After I completed the donkey, I started to do this guy…and was asked by a few people to do it in pastel. OK…I hit a few bumps in the road since I haven’t really worked a lot with pastel. This was my first pastel animal (before the Alaskan Malamute).

I was working on two photos, but not on purpose. My reference was the black and white copy at the top. I realized I needed to go back to my photos and print out a color copy to work with pastels. The photo I chose wasn’t a perfect match, but I went with it anyway. (Not to self…delete the reference photos you decide NOT to use…or…don’t take so many photographs!)

Basically, blocking in color…but I guess I didn’t use a lot of charcoal in the beginning of this one.

Here’s a close up.
 

Adding more to the nose and face…note the lavendar/purple?

Working on the head and fur a little bit….and background still hasn’t been started! (There should be warning sounds here…) 

Because, what was a I thinking? I wanted to add a little more color to the background, I guess, but it wasn’t working. I should have stayed with the photo reference, but being used to close ups and values with charcoal, backgrounds could be abstract. That’s what I was going for, but my attempt to add color didn’t work at first. The goat started to recede and not pop out as much.

(*Cringe…*)

Starting to blend the background. There are certain colors that will be banned from my pastels…Olive green is one of them…

I decided to stop here for a while and even signed it, thinking that it would grow on me and that maybe, it was the goat that I wasn’t fond of. Maybe it was the subject matter after all…

Except it wasn’t. I like goats. I think they’re cute, so…

After I finished the malamute and went to the pastel class, I thought that maybe I overworked the goat.

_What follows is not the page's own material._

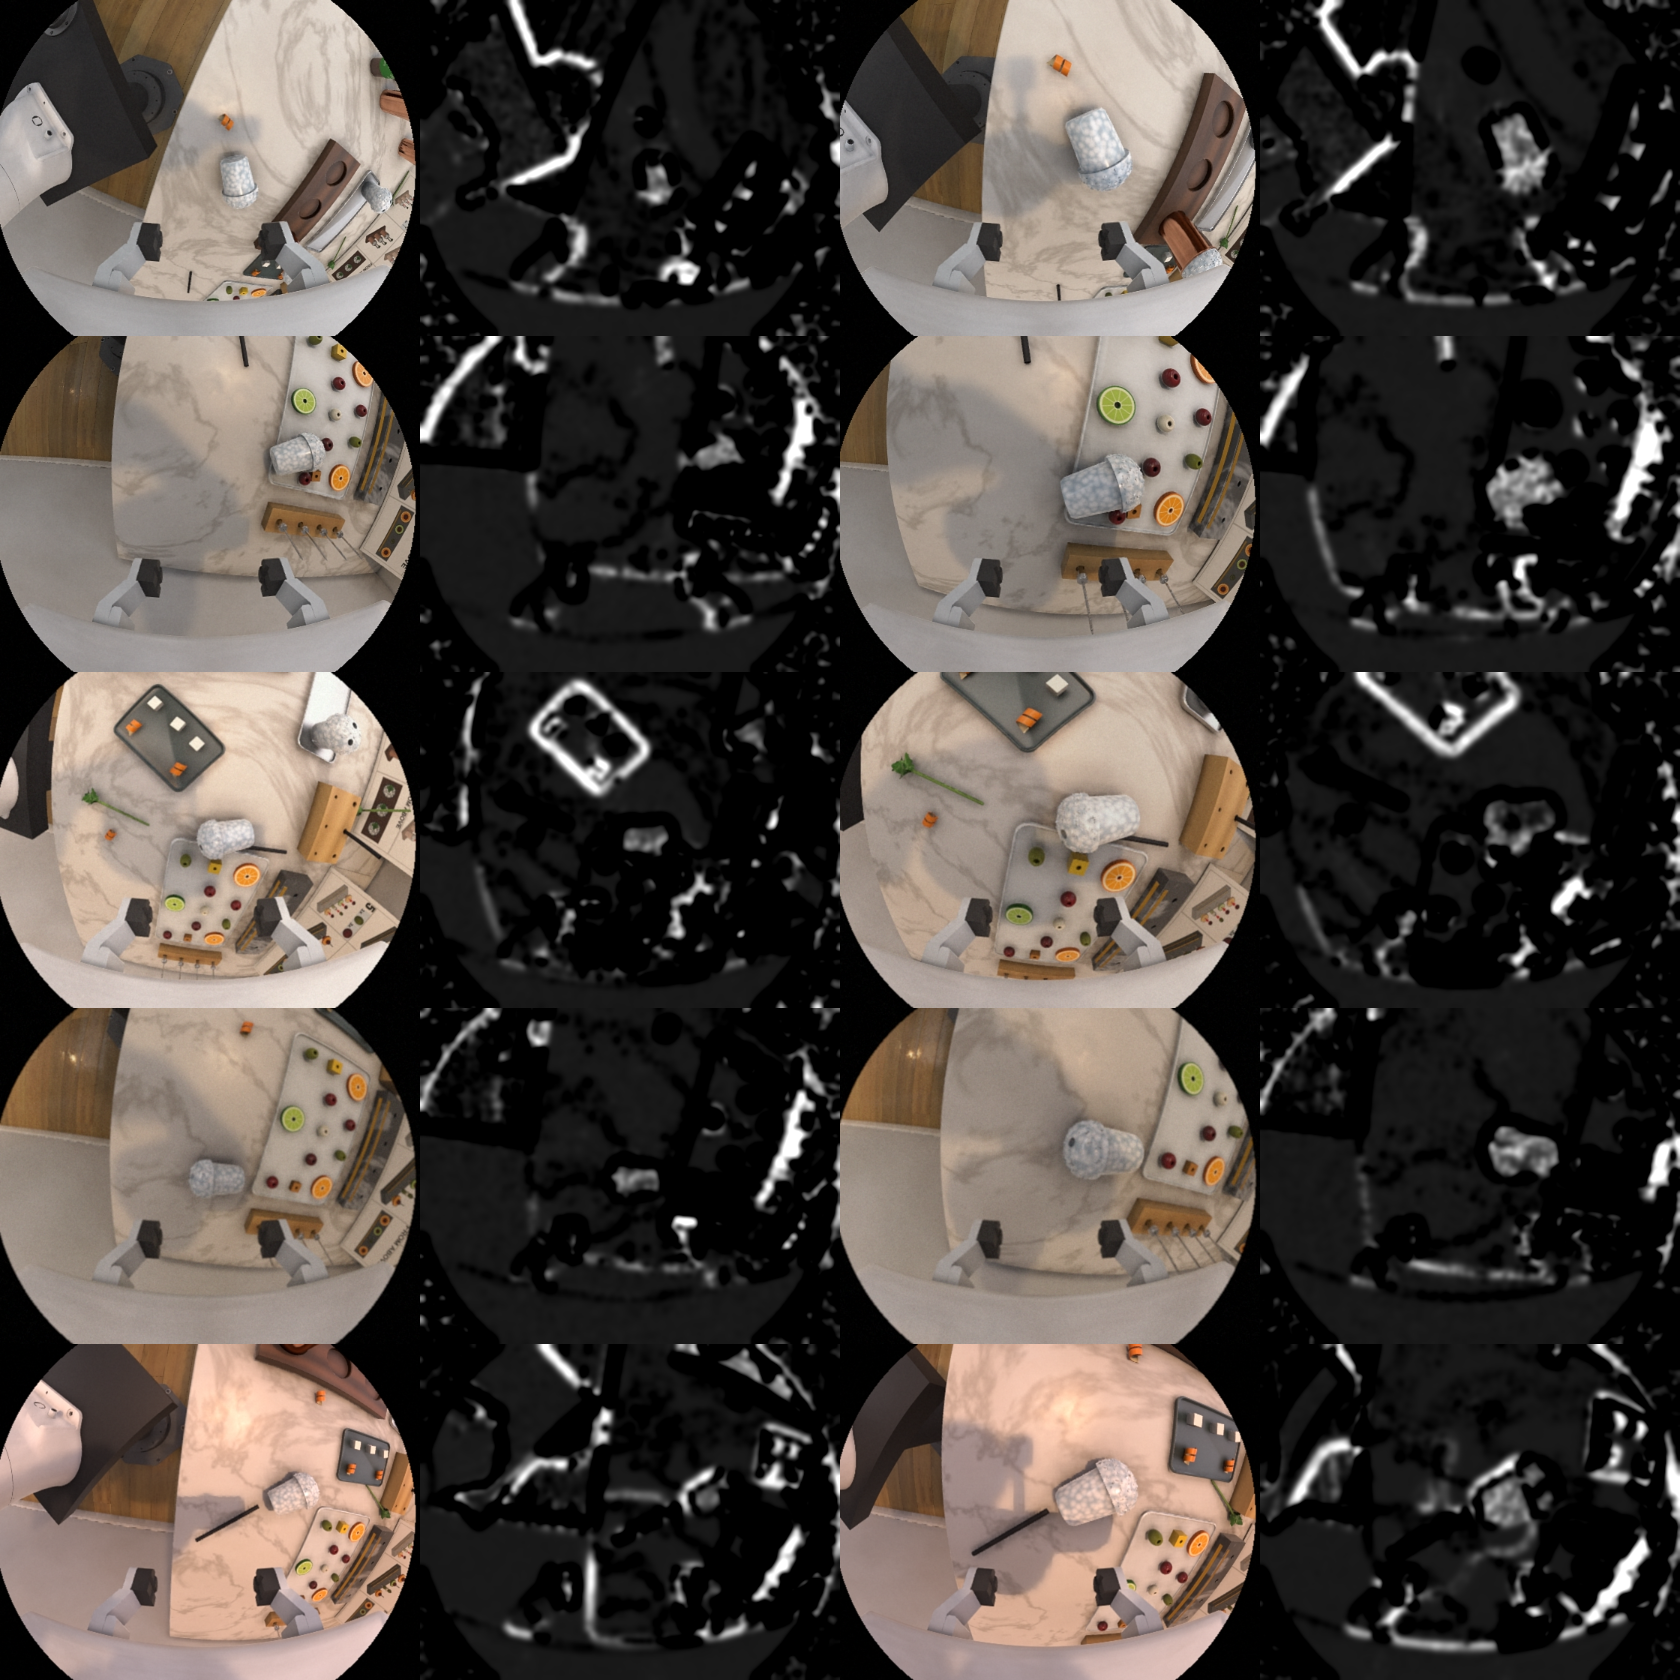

That I blended too much.

Part of what I love most about pastels is the texture that you can SEE. Some pastel artists do blend and create beautiful paintings. I love them! But…I want to go another way. I want to see the strokes of the pastel stick. To figure out when the artist used the flat end of the pastel or sharpened the end of it like a pencil. That’s the beauty of pastel to me.

So I worked on the goat a little more…and added some warmth to him and the background.

I’m getting there.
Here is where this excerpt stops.